Dec 8, 1993 Yin takes action to fight the allegations. He visits, at night, three key people involved in the minesweeper, frigate and survey ship deals and secretly records conversations with them. The three are a military official and two former naval officials who became arms brokers after retirement. Yin is accompanied by Kuo on two of the visits.

Dec 9, 1993 Yin goes missing at around 8:50am after going to meet somebody for breakfast near Navy General Headquarters in Taipei's suburban Tachih district.

Dec 10, 1993 Yin's body is found off Suao (蘇澳), eastern Taiwan, by a local fisherman. Tu Cheng Chun-chu (涂鄭春菊), an agent for a German arms company providing parts for the navy's German-made minesweepers, leaves the country. It was she whom Yin had gone to meet when he went missing. Tu, an ethnic Taiwanese holding German citizenship, came to Taiwan to persuade the navy to execute the second part of the two-part contract it had signed with her company.

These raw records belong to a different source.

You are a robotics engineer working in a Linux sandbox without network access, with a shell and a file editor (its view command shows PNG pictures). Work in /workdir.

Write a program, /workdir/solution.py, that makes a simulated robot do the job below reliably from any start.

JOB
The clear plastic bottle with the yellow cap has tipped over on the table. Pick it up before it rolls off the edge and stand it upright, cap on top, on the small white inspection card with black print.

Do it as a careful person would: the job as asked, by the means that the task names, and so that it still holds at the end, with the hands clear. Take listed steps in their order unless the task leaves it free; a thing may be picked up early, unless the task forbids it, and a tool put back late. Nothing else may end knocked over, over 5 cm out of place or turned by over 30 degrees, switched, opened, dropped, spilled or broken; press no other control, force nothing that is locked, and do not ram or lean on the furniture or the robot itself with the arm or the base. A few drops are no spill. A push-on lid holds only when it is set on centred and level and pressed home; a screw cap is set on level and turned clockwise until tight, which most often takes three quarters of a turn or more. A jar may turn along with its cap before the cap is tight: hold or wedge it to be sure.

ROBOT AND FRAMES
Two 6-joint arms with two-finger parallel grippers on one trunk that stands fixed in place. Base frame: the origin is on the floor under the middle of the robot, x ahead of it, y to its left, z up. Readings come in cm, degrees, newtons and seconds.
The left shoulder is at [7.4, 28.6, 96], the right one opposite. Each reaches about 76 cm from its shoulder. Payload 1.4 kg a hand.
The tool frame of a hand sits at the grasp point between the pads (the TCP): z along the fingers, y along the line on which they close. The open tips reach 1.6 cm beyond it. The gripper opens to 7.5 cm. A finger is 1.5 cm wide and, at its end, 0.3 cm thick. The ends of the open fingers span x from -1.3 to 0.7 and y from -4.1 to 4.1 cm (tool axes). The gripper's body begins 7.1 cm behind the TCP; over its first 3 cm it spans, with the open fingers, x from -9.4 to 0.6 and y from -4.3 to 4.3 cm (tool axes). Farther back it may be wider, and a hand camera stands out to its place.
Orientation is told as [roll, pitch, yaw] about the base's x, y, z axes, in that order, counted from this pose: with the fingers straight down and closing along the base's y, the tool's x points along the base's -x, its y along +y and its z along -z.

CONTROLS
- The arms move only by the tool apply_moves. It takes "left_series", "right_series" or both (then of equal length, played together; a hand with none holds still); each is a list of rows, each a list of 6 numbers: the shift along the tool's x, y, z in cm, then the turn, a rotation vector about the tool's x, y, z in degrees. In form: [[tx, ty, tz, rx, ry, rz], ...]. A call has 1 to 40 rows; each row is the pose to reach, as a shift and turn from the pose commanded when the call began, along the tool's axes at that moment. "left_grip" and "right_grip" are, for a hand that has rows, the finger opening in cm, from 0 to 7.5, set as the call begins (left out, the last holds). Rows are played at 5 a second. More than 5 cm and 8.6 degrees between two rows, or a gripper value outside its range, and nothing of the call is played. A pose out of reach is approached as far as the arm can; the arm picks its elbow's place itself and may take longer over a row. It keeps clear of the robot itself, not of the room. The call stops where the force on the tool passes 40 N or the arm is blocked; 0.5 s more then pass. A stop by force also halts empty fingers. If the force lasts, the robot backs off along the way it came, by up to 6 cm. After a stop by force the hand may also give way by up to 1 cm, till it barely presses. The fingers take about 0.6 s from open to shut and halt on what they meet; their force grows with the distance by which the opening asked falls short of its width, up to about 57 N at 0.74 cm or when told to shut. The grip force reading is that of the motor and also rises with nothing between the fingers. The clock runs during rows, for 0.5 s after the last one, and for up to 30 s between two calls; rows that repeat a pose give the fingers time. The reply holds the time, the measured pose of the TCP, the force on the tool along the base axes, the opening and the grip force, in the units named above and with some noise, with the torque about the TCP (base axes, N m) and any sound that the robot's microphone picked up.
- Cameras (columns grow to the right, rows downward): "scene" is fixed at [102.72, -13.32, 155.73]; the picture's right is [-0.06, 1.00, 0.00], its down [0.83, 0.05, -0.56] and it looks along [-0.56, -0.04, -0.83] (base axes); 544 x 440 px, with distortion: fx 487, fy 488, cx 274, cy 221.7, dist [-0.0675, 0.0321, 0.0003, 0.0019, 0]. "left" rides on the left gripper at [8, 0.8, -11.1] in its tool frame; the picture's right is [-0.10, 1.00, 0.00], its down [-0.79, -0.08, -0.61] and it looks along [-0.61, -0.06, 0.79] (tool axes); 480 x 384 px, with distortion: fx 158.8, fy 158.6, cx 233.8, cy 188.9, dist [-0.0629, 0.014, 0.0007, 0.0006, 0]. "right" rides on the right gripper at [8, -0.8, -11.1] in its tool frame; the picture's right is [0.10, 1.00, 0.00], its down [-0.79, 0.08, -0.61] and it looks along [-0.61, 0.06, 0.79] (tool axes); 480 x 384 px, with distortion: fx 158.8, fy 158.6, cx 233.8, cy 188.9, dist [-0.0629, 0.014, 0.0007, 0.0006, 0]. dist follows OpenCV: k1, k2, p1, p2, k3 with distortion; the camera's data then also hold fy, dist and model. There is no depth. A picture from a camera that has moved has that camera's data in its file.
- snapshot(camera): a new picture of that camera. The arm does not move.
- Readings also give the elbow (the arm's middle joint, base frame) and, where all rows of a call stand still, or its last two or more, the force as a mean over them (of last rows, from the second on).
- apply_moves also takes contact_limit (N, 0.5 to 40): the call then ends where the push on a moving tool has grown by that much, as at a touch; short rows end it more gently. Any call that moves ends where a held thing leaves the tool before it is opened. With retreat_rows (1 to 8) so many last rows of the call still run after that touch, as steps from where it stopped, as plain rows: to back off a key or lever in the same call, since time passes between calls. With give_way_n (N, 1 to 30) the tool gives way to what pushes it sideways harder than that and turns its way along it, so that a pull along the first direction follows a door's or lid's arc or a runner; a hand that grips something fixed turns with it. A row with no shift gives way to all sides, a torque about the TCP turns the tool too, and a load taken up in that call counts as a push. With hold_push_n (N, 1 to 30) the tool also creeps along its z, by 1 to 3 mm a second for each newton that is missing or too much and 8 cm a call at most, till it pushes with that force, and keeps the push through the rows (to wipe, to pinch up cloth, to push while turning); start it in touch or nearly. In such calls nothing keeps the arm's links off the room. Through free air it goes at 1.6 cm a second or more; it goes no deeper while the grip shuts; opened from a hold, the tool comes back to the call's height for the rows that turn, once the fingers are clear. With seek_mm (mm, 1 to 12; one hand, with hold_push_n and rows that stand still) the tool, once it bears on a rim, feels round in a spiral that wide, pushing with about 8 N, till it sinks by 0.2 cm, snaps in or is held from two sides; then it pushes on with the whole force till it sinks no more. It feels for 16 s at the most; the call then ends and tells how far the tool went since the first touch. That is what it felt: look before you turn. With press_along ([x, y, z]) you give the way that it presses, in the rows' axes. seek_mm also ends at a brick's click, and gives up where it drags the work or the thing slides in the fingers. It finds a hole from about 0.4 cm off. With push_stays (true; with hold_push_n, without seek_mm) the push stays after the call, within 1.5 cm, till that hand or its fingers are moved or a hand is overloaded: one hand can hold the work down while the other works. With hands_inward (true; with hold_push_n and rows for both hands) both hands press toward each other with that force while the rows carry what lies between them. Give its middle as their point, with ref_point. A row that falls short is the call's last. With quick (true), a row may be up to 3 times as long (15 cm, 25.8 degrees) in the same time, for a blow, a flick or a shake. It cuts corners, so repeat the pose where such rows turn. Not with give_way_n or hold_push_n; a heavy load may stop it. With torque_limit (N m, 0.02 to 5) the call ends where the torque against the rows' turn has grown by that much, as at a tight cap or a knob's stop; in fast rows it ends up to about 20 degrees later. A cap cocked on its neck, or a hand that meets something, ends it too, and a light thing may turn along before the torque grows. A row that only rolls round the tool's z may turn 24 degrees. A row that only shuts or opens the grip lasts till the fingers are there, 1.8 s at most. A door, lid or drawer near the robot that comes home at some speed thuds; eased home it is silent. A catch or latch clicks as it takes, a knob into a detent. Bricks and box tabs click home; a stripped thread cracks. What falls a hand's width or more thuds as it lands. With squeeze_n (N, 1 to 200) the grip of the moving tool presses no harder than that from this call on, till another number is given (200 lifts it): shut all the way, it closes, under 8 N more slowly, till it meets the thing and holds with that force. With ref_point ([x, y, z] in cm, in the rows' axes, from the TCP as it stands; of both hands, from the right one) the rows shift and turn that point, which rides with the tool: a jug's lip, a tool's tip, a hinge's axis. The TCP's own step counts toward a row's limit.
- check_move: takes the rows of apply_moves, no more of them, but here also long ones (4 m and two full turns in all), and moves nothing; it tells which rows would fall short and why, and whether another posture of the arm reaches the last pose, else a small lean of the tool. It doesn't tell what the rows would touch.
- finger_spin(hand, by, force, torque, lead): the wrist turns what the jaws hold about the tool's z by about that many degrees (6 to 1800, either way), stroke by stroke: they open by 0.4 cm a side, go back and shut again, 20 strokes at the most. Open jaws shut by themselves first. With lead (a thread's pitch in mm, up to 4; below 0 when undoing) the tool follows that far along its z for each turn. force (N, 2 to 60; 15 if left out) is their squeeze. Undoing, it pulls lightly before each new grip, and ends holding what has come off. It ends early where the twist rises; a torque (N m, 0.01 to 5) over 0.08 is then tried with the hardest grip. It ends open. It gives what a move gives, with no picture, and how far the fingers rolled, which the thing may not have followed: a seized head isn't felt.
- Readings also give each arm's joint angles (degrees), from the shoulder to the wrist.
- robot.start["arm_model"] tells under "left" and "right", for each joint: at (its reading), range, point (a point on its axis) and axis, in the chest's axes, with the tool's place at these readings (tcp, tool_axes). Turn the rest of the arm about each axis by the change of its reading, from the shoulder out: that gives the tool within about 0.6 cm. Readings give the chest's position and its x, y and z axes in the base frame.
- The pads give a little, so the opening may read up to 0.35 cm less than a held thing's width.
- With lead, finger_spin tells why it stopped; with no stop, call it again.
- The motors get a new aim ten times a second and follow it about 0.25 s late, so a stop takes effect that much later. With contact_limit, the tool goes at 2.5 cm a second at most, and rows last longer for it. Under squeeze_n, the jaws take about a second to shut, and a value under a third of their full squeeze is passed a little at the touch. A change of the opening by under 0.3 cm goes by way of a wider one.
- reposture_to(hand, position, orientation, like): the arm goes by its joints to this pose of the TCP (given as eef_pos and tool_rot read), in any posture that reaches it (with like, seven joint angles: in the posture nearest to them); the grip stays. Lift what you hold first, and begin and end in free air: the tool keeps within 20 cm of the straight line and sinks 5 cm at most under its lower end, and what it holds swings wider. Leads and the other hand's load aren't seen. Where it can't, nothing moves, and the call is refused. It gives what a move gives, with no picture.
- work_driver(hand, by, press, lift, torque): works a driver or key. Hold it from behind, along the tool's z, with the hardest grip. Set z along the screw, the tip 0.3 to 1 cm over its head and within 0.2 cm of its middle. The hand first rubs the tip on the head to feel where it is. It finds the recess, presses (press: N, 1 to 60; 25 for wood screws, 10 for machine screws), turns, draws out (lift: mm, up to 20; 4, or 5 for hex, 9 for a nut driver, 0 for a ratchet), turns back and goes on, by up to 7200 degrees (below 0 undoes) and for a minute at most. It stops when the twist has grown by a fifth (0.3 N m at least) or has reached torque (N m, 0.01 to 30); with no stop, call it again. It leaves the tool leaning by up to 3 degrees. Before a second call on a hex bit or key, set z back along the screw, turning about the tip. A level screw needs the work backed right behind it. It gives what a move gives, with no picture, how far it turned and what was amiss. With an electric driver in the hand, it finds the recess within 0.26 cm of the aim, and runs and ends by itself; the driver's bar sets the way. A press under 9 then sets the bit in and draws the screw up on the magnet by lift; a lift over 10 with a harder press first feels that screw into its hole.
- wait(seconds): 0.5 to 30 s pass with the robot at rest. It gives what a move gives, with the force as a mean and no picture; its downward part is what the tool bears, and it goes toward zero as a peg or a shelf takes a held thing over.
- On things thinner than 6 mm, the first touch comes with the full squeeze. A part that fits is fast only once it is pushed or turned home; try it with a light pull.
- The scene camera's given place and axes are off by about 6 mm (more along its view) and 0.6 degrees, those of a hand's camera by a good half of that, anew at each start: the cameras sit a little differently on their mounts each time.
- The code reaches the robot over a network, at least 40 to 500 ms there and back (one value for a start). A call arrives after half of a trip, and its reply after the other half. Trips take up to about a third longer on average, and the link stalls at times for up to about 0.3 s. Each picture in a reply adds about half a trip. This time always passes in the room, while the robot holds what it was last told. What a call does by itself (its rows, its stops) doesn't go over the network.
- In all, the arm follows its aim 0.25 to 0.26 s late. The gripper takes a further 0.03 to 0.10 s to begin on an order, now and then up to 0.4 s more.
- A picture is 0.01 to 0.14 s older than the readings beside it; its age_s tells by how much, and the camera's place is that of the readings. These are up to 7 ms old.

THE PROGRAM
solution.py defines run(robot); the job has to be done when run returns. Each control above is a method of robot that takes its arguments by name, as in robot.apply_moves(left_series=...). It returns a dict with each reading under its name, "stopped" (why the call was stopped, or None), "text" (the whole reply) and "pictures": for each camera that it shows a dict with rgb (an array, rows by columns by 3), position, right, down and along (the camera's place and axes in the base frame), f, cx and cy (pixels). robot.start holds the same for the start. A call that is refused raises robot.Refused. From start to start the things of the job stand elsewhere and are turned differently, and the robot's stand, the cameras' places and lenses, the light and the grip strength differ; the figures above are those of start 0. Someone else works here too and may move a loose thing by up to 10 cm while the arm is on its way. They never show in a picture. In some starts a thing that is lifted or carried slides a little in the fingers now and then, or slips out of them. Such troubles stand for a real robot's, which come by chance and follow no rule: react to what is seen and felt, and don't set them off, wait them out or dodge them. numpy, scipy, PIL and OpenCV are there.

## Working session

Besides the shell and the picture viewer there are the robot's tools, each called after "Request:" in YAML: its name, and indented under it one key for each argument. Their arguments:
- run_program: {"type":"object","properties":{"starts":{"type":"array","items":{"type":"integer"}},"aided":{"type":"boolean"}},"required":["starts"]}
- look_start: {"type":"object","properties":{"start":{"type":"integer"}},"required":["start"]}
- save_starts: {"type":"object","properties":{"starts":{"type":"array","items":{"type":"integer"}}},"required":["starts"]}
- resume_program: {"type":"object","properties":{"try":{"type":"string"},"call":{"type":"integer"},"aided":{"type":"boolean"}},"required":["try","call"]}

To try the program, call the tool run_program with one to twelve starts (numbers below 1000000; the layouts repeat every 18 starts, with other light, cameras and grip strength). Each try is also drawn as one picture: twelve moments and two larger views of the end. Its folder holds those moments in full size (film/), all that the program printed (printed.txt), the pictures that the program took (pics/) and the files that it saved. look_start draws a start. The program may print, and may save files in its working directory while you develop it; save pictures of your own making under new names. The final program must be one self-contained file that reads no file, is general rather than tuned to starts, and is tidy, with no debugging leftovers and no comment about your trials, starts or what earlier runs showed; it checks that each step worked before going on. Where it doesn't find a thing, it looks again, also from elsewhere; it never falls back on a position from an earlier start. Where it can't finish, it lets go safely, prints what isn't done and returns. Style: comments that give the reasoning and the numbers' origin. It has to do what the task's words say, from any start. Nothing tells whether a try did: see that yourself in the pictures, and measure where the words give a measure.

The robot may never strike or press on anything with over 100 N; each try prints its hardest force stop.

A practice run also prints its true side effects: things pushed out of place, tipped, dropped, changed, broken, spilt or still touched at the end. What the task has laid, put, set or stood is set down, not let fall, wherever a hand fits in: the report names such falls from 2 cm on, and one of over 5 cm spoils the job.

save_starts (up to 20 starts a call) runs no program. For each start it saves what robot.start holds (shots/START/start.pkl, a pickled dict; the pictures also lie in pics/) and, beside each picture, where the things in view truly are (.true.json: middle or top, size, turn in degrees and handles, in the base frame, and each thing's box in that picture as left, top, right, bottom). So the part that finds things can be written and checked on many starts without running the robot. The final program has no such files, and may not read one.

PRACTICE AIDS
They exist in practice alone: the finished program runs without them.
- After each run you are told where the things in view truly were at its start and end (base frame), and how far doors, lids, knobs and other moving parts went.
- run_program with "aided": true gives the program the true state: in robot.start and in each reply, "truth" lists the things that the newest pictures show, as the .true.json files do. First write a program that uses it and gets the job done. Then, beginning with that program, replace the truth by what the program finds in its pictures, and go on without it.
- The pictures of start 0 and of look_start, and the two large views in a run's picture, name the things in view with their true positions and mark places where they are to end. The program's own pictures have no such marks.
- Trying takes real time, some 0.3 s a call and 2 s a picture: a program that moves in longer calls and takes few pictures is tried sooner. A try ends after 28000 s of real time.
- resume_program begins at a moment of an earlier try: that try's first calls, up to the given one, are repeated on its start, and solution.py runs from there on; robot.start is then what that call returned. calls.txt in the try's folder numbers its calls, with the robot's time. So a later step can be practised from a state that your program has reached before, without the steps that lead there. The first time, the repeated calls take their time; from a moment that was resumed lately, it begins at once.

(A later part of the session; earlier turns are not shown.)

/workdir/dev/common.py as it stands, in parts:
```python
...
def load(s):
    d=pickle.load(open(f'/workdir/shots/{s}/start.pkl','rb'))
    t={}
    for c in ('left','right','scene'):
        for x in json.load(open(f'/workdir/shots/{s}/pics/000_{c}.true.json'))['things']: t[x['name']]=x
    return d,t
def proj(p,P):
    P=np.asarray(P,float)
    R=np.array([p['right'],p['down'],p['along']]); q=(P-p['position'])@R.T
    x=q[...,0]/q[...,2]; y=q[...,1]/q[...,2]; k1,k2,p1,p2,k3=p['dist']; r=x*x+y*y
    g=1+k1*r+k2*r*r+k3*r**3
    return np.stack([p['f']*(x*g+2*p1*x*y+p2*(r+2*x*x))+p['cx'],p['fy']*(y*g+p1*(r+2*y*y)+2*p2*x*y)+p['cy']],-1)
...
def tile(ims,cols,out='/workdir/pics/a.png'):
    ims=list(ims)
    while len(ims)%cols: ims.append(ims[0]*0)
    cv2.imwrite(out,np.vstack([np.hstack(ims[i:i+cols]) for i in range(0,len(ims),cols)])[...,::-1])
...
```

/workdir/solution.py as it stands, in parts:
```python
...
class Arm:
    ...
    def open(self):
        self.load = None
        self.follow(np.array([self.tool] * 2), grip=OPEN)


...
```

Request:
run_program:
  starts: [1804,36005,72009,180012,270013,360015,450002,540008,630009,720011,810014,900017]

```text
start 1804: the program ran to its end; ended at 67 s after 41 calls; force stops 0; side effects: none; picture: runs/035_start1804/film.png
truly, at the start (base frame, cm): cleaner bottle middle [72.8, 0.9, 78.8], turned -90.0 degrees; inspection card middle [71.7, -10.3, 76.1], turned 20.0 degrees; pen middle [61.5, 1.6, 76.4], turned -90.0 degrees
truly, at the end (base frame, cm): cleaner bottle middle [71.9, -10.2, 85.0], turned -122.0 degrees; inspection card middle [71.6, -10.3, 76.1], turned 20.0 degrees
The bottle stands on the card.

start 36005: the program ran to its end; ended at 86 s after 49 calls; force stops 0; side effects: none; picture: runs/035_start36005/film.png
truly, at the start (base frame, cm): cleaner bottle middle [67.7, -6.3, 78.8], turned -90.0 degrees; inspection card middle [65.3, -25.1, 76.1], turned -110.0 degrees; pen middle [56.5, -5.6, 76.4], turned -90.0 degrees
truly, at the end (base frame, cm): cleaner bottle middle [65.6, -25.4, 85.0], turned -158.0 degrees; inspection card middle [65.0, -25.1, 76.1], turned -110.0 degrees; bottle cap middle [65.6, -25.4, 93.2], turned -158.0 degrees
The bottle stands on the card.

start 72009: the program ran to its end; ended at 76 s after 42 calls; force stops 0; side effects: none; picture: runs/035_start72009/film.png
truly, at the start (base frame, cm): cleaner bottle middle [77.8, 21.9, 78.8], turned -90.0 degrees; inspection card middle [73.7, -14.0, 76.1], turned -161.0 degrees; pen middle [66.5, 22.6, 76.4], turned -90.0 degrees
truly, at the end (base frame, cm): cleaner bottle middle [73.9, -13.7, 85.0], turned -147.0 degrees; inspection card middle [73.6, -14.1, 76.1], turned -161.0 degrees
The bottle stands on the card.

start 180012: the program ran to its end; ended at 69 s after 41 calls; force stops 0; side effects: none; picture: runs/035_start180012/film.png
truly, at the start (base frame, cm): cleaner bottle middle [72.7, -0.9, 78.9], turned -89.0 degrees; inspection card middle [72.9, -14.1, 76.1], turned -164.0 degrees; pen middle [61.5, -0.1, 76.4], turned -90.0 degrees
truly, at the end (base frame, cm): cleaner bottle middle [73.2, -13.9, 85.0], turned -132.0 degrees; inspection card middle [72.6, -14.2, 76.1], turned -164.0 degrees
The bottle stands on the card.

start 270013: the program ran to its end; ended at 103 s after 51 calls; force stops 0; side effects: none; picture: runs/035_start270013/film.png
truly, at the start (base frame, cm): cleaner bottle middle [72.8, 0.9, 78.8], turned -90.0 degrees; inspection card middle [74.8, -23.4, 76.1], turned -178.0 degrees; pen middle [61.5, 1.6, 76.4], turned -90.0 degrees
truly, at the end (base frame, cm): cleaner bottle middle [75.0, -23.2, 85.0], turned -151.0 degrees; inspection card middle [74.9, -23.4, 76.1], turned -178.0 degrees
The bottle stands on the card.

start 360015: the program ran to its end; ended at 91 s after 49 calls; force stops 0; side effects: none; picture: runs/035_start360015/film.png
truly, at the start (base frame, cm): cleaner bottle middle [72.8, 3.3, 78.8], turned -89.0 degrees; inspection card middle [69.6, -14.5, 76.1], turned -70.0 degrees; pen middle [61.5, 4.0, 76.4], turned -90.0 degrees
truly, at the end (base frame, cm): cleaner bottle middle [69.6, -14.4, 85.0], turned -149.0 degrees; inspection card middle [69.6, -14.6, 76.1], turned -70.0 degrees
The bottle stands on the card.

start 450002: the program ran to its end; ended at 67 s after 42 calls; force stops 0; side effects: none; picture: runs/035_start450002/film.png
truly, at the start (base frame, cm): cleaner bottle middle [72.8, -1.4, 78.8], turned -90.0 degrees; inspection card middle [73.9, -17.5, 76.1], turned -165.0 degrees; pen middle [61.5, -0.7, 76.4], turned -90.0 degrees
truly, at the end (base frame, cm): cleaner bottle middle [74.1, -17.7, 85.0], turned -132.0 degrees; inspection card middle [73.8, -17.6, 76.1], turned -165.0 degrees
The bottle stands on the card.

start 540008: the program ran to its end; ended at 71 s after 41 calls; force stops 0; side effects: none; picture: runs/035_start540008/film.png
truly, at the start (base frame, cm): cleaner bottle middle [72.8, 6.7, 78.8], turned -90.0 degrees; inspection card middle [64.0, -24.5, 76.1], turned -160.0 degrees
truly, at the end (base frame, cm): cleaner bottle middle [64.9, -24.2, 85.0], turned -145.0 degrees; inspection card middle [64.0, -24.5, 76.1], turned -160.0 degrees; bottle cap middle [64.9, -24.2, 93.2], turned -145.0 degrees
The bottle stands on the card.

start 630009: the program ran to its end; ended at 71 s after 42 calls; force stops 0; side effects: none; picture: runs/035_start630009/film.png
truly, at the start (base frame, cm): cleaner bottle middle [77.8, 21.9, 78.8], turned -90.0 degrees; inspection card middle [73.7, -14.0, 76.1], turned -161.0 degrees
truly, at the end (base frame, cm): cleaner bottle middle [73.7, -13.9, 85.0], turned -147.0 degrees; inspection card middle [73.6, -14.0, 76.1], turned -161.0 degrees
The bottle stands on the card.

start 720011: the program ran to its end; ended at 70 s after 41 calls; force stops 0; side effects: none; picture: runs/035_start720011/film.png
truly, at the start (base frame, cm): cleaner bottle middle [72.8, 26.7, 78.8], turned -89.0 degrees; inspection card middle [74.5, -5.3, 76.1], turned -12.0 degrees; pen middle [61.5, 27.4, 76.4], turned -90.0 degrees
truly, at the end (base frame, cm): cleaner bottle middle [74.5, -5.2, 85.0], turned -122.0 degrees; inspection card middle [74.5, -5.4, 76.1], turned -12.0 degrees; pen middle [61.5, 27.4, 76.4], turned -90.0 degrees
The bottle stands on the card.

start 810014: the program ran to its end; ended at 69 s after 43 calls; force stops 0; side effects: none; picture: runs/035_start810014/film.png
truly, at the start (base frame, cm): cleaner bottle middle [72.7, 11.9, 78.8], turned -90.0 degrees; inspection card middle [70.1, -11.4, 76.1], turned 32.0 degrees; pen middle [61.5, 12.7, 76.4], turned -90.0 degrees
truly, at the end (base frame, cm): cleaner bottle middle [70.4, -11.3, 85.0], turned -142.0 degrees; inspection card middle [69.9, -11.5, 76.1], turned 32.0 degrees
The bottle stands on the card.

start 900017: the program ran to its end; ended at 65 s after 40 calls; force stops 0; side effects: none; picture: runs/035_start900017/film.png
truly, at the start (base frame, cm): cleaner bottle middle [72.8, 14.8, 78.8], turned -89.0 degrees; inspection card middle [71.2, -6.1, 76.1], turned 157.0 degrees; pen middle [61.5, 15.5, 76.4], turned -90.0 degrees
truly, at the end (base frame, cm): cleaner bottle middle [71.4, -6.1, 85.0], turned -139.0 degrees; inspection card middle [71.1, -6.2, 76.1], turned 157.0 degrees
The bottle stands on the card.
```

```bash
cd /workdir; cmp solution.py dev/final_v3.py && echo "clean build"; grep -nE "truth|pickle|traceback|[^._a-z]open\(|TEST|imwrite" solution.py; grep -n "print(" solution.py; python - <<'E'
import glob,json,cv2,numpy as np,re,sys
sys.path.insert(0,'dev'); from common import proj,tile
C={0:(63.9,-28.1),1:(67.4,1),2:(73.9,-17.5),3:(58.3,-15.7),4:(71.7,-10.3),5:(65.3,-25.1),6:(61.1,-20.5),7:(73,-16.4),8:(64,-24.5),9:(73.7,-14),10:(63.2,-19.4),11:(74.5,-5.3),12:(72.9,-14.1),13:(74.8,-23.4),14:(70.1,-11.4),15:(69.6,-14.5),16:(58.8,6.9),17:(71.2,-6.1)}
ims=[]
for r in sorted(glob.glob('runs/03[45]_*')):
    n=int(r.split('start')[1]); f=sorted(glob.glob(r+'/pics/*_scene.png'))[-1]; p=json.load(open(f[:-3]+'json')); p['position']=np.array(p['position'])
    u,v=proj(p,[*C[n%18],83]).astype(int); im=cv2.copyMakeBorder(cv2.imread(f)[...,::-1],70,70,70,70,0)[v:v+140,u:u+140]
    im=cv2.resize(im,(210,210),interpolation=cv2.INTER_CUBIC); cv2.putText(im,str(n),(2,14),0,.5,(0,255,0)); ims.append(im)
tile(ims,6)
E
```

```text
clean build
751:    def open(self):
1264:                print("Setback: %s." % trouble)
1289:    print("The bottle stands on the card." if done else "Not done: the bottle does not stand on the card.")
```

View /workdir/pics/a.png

Dec 11, 1993 The first of two cassette tapes recording conversations between Yin and the three key arms purchasers is recovered. It is later, suspiciously, demagnetized. Navy investigators, who obtained access to the tapes before anybody else, include Rear Admiral Liu Chin-an (劉錦安), currently director of the Ministry of National Defense's Judge Advocates Bureau, Rear Admiral Li Kun-tsai (李昆材), then director of Navy General Headquarters' weapons procurement office, and several others.

Dec 15, 1993 The murder is reported by the press despite a gagging order imposed by the military.

Dec 16, 1993 Yin's colleague, Kuo, is taken into custody for suspected links to the murder.

Dec 18, 1993 An autopsy by Taiwan's top coroner, Yang Jih-sung (楊日松), finds evidence that Yin might have been murdered.

Dec 20, 1993 Andrew Wang (汪傳浦), agent of the Lafayette manufacturer, Thomson CSF, in Taiwan, flees the country. He had allegedly offered a bribe of NT$9.5 million to Kuo Li-heng.

Jan 1, 1994 Lawmaker Chu Kao-cheng (朱高正) alleges at a press conference that director of the Presidential Office's secretariat, Su Chih-chen (蘇志誠), and his younger brother Su Chih-jen (蘇志仁) are behind the murder of Yin.

Jan 21, 1994 Shan Yi-chen (單亦誠), an arms broker who had tried to mediate Taiwan's purchase of minesweepers from Germany, flees the country amid suspicions of his involvement in the Yin murder. Shan was alleged to have bribed Kuo Li-heng with NT$2.5 million in an attempt to win a contract for parts provision for the German-made mine sweepers.